The problem is Jefferson was not talking about guns at all. He was looking for some political ammo against Hamilton and Knox as relations soured with France. Here is what he wrote to Washington in 1796:

"While on the subject of papers, permit me to ask one from you. You remember the difference of opinion between Hamilton & Knox on the one part, & myself on the other, on the subject of firing on the little Sarah, and that we had exchanged opinions & reasons in writing. On your arrival in Philadelphia I delivered you a copy of my reasons, in the presence of Colo. Hamilton. On our withdrawing he told me he had been so much engaged that he had not been able to prepare a copy of his & General Knox's for you, and that if I would send you the one he had given me, he would replace it in a few days. I immediately sent it to you, wishing you should see both sides of the subject together. I often after applied to both the gentlemen but could never obtain another copy.

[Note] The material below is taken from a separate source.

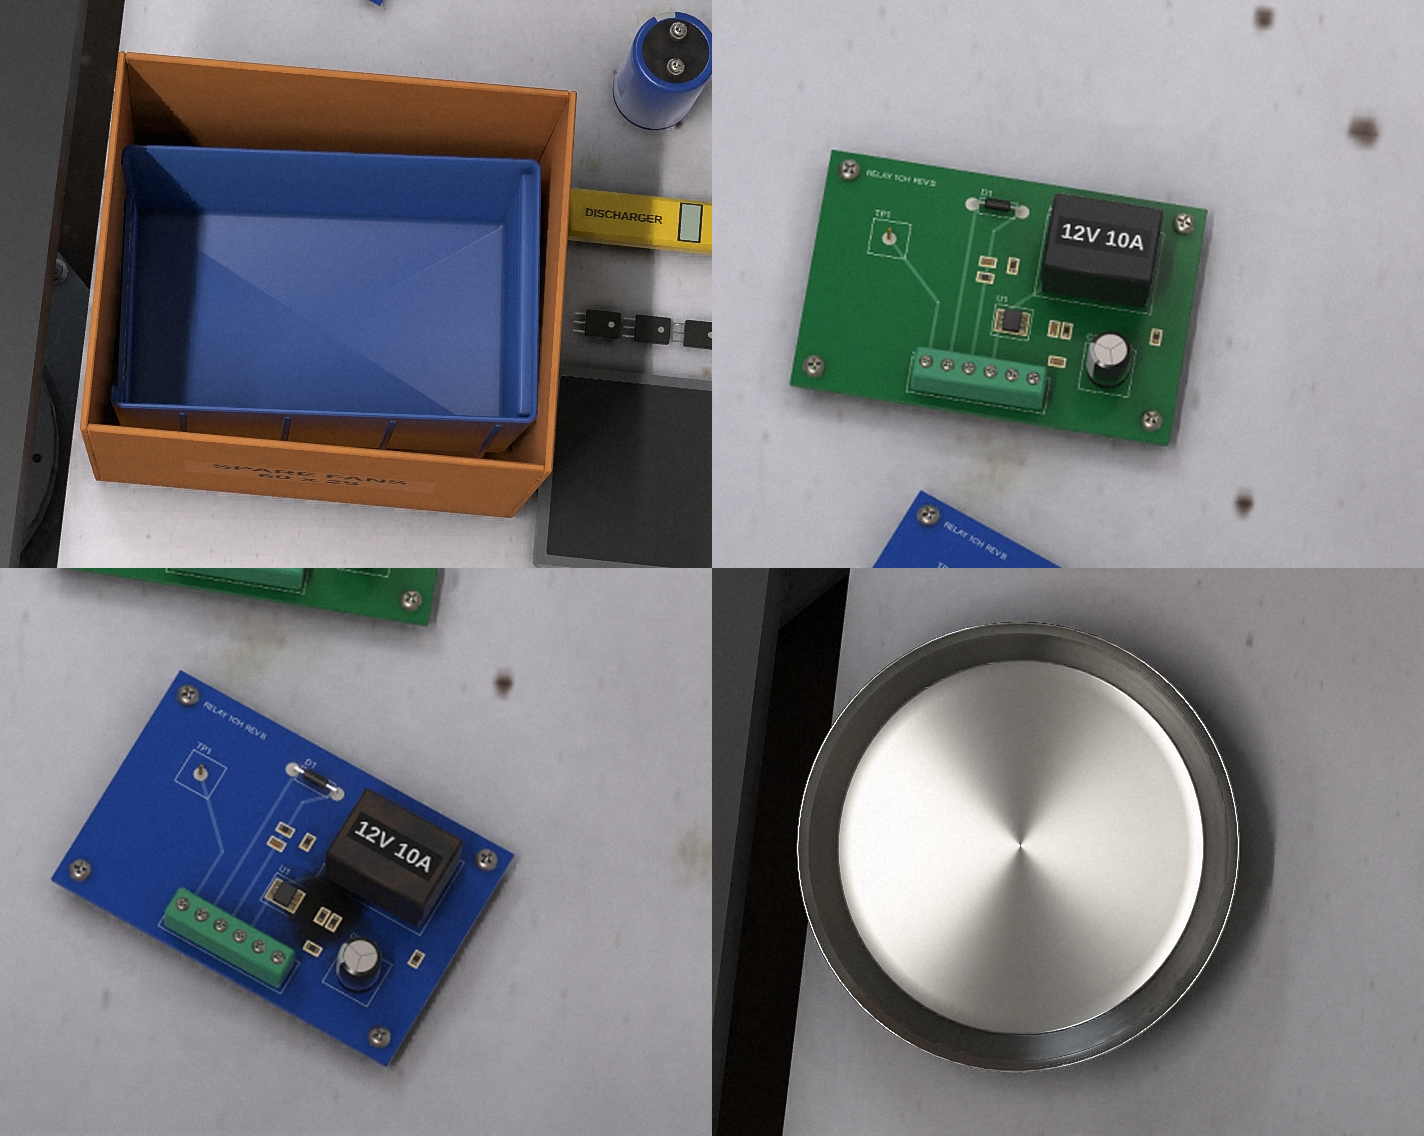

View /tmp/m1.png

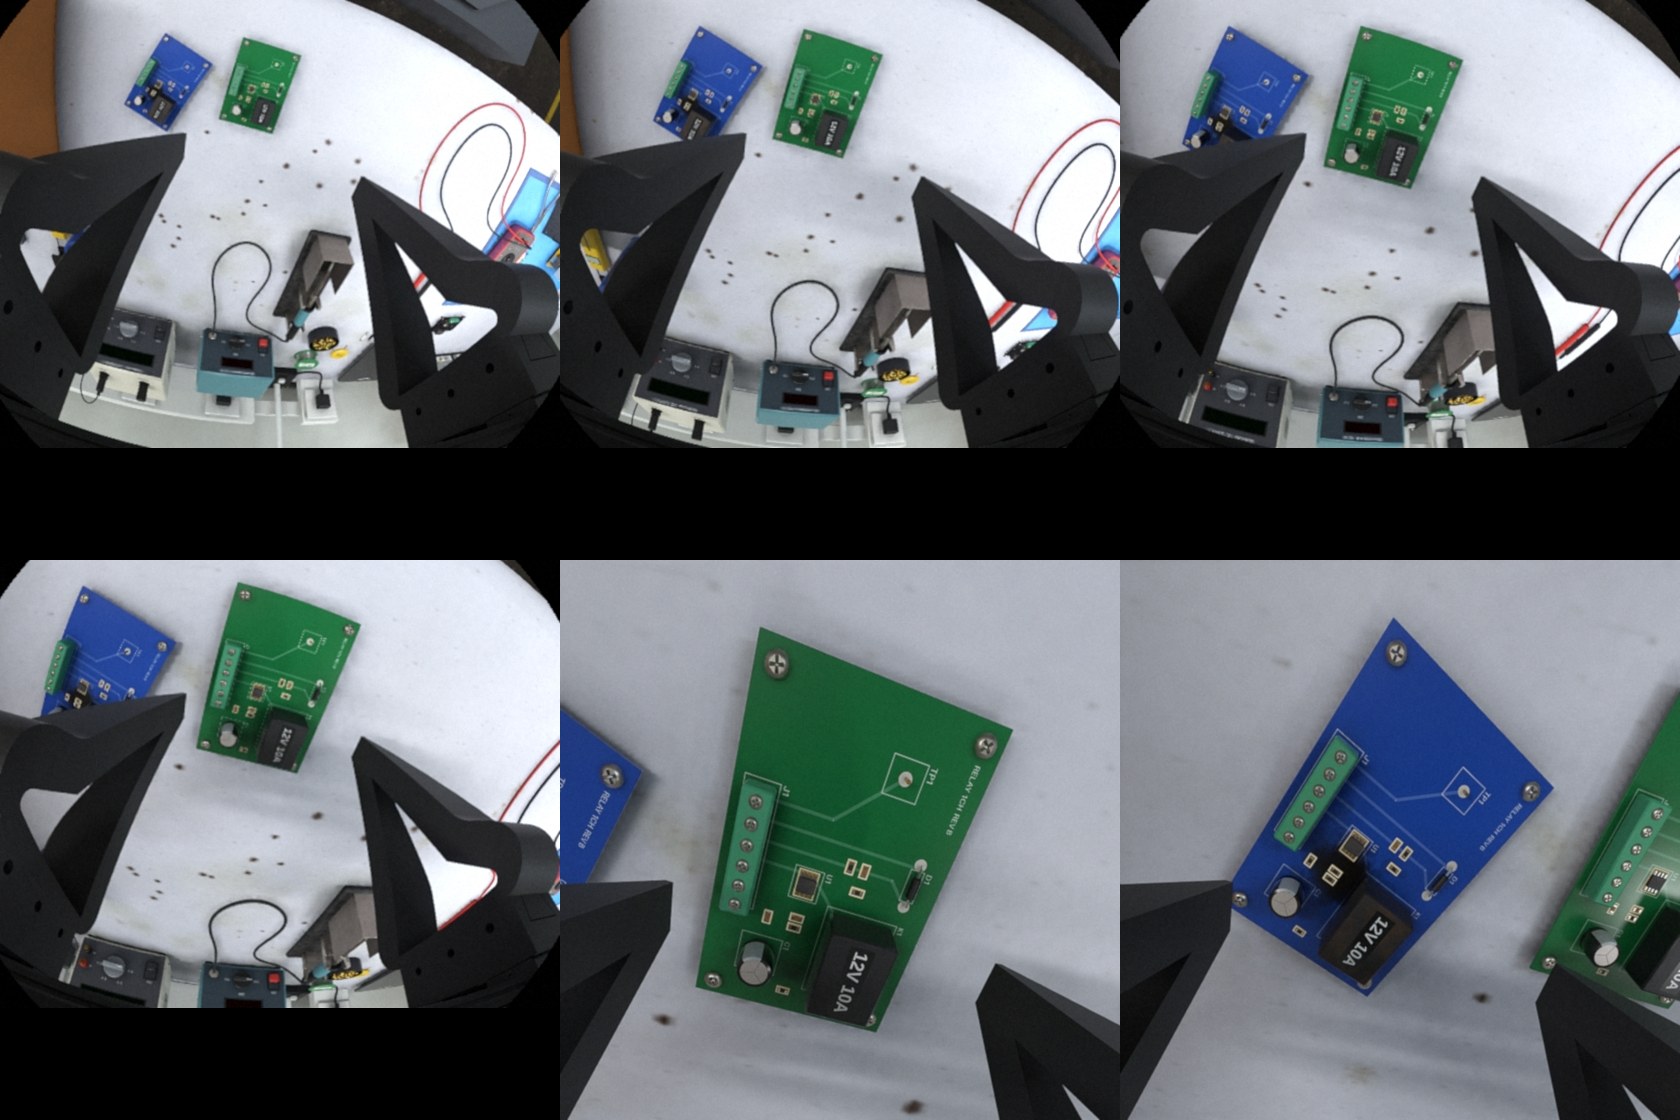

I have often thought of asking this one, or a copy of it, back from you, but have not before written on subjects of this kind to you. Tho I do not know that it will ever be of the least importance to me, yet one loves to possess arms, tho they hope never to have occasion for them. They possess my paper in my own handwriting. It is just I should possess theirs. The only thing amiss is, that they should have left me to seek a return of the paper, or a copy of it, from you."

Check it out yourself at the Library of Congress.

J. L. Bell said...

Thanks for that example. That surely is a metaphorical use of “arms,” and looks quite different without the context of Jefferson’s letter.